On the equivalence of global quadratic growth condition and second-order sufficient condition

Abstract

The main purpose of this thesis is to study various properties of quadratically constrained quadratic programming problems. We concentrate on the existence of solutions and global second-order sufficient conditions for the quadratic problems. First, we study the existence of global solutions for general quadratic programming problems. With the tool of asymptotical directions of sets, we provide an alternative proof for the nonemptiness of intersection of a sequence of nested sets defined by a finite number of convex quadratic functions, which can be applied to show the existence results of the corresponding optimization problems. We also prove the existence of global solutions of the convex quadratic program with convex quadratic constraints by an analytic approach. Next, we study the global quadratic growth condition and the global second-order sufficient condition for the quadratic programming problems. By formulating the problem in the form of minimizing a maximum function of a finite number of quadratic functions, we study the relation between the global quadratic growth condition and the global second-order sufficient condition for the maximum function. As is shown, the global second-order sufficient condition implies the global quadratic growth condition. But the reverse implication is in general not true.
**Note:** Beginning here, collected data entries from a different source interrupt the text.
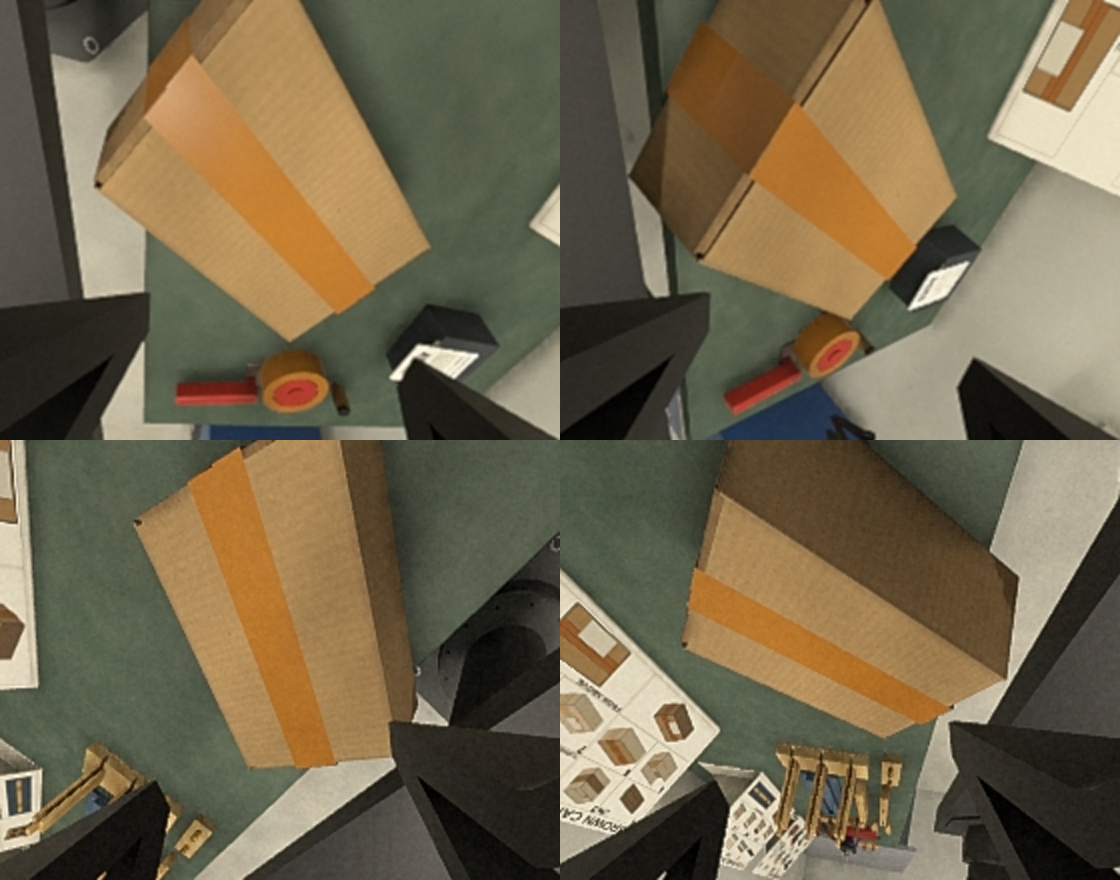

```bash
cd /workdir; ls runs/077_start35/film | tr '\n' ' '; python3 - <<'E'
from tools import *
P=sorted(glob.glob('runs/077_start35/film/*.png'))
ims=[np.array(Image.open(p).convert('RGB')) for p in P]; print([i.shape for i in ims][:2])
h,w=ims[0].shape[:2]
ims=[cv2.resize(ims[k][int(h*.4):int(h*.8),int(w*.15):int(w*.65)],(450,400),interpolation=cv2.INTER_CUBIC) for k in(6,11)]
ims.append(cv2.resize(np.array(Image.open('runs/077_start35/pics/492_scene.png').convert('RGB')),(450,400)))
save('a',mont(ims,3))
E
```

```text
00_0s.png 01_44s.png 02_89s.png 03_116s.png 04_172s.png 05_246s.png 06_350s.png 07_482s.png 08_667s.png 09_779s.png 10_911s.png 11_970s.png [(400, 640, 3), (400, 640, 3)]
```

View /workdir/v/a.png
We show that, when the solution set is a singleton and the number of quadratic term is 2, the reverse implication holds. For the homogeneous quadratic case, these two are equivalent. We then apply the corresponding results to the constrained optimization problem in standard form. Finally, we investigate the fractional programming problems. We present the S-lemma for the fractional functions. We also obtain the attainability property of various types of fractional programming problems.